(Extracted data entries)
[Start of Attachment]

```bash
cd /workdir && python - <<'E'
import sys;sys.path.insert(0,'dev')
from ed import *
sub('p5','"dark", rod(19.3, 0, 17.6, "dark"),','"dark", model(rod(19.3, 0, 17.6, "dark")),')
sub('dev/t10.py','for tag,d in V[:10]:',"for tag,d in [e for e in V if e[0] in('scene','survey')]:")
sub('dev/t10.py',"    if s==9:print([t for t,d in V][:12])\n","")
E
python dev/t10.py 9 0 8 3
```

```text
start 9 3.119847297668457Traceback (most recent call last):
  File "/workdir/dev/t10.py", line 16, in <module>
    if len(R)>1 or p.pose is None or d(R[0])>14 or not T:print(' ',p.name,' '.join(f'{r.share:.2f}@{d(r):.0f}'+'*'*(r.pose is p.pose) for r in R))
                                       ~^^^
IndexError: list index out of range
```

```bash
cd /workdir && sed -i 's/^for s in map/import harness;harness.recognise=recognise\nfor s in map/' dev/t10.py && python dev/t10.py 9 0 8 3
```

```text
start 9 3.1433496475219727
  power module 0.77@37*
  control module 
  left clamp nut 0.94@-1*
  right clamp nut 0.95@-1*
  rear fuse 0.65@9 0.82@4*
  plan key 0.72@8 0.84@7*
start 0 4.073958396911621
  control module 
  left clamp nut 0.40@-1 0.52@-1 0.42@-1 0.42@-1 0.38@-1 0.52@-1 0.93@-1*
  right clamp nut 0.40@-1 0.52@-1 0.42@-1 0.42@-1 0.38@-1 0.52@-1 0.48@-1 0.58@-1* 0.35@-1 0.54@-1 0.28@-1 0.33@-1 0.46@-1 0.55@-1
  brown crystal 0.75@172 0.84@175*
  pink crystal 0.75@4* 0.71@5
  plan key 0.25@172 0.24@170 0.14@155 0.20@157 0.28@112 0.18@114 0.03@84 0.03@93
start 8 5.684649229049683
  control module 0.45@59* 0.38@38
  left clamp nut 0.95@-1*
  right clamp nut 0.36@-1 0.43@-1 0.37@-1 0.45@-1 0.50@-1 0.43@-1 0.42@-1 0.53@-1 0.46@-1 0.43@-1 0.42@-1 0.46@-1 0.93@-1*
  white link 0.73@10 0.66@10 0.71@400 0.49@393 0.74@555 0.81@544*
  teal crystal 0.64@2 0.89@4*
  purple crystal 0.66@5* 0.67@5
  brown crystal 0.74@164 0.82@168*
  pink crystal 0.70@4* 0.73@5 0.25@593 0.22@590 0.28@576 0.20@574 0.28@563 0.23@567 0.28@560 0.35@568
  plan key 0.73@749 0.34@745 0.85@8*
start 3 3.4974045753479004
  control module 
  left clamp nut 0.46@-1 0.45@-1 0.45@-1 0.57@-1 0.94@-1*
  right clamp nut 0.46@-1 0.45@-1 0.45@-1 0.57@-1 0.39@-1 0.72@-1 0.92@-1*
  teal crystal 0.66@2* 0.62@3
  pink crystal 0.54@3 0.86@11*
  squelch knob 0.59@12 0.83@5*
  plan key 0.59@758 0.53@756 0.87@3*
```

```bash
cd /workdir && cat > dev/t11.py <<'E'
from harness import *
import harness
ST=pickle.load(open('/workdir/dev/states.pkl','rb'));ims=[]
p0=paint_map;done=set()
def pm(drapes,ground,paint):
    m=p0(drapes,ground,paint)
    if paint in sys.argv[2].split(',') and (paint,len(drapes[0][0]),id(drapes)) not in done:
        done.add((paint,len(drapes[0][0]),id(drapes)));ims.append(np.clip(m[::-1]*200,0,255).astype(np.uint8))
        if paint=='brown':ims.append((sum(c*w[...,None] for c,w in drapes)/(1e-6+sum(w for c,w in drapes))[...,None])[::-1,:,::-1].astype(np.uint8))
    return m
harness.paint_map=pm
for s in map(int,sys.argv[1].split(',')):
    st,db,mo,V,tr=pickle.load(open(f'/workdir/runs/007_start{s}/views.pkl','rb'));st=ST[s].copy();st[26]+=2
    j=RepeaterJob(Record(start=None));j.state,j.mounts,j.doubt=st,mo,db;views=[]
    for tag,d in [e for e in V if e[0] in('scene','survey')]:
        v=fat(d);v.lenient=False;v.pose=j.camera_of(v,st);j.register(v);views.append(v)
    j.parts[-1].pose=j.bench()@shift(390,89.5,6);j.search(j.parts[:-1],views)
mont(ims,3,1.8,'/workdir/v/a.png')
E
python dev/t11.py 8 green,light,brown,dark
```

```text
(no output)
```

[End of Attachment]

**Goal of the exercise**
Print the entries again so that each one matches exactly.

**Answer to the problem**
```bash
cd /workdir && python - <<'E'
import sys;sys.path.insert(0,'dev')
from ed import *
sub('p5','"dark", rod(19.3, 0, 17.6, "dark"),','"dark", model(rod(19.3, 0, 17.6, "dark")),')
sub('dev/t10.py','for tag,d in V[:10]:',"for tag,d in [e for e in V if e[0] in('scene','survey')]:")
sub('dev/t10.py',"    if s==9:print([t for t,d in V][:12])\n","")
E
python dev/t10.py 9 0 8 3
```

```text
start 9 3.119847297668457Traceback (most recent call last):
  File "/workdir/dev/t10.py", line 16, in <module>
    if len(R)>1 or p.pose is None or d(R[0])>14 or not T:print(' ',p.name,' '.join(f'{r.share:.2f}@{d(r):.0f}'+'*'*(r.pose is p.pose) for r in R))
                                       ~^^^
IndexError: list index out of range
```

```bash
cd /workdir && sed -i 's/^for s in map/import harness;harness.recognise=recognise\nfor s in map/' dev/t10.py && python dev/t10.py 9 0 8 3
```

```text
start 9 3.1433496475219727
  power module 0.77@37*
  control module 
  left clamp nut 0.94@-1*
  right clamp nut 0.95@-1*
  rear fuse 0.65@9 0.82@4*
  plan key 0.72@8 0.84@7*
start 0 4.073958396911621
  control module 
  left clamp nut 0.40@-1 0.52@-1 0.42@-1 0.42@-1 0.38@-1 0.52@-1 0.93@-1*
  right clamp nut 0.40@-1 0.52@-1 0.42@-1 0.42@-1 0.38@-1 0.52@-1 0.48@-1 0.58@-1* 0.35@-1 0.54@-1 0.28@-1 0.33@-1 0.46@-1 0.55@-1
  brown crystal 0.75@172 0.84@175*
  pink crystal 0.75@4* 0.71@5
  plan key 0.25@172 0.24@170 0.14@155 0.20@157 0.28@112 0.18@114 0.03@84 0.03@93
start 8 5.684649229049683
  control module 0.45@59* 0.38@38
  left clamp nut 0.95@-1*
  right clamp nut 0.36@-1 0.43@-1 0.37@-1 0.45@-1 0.50@-1 0.43@-1 0.42@-1 0.53@-1 0.46@-1 0.43@-1 0.42@-1 0.46@-1 0.93@-1*
  white link 0.73@10 0.66@10 0.71@400 0.49@393 0.74@555 0.81@544*
  teal crystal 0.64@2 0.89@4*
  purple crystal 0.66@5* 0.67@5
  brown crystal 0.74@164 0.82@168*
  pink crystal 0.70@4* 0.73@5 0.25@593 0.22@590 0.28@576 0.20@574 0.28@563 0.23@567 0.28@560 0.35@568
  plan key 0.73@749 0.34@745 0.85@8*
start 3 3.4974045753479004
  control module 
  left clamp nut 0.46@-1 0.45@-1 0.45@-1 0.57@-1 0.94@-1*
  right clamp nut 0.46@-1 0.45@-1 0.45@-1 0.57@-1 0.39@-1 0.72@-1 0.92@-1*
  teal crystal 0.66@2* 0.62@3
  pink crystal 0.54@3 0.86@11*
  squelch knob 0.59@12 0.83@5*
  plan key 0.59@758 0.53@756 0.87@3*
```

```bash
cd /workdir && cat > dev/t11.py <<'E'
from harness import *
import harness
ST=pickle.load(open('/workdir/dev/states.pkl','rb'));ims=[]
p0=paint_map;done=set()
def pm(drapes,ground,paint):
    m=p0(drapes,ground,paint)
    if paint in sys.argv[2].split(',') and (paint,len(drapes[0][0]),id(drapes)) not in done:
        done.add((paint,len(drapes[0][0]),id(drapes)));ims.append(np.clip(m[::-1]*200,0,255).astype(np.uint8))
        if paint=='brown':ims.append((sum(c*w[...,None] for c,w in drapes)/(1e-6+sum(w for c,w in drapes))[...,None])[::-1,:,::-1].astype(np.uint8))
    return m
harness.paint_map=pm
for s in map(int,sys.argv[1].split(',')):
    st,db,mo,V,tr=pickle.load(open(f'/workdir/runs/007_start{s}/views.pkl','rb'));st=ST[s].copy();st[26]+=2
    j=RepeaterJob(Record(start=None));j.state,j.mounts,j.doubt=st,mo,db;views=[]
    for tag,d in [e for e in V if e[0] in('scene','survey')]:
        v=fat(d);v.lenient=False;v.pose=j.camera_of(v,st);j.register(v);views.append(v)
    j.parts[-1].pose=j.bench()@shift(390,89.5,6);j.search(j.parts[:-1],views)
mont(ims,3,1.8,'/workdir/v/a.png')
E
python dev/t11.py 8 green,light,brown,dark
```

```text
(no output)
```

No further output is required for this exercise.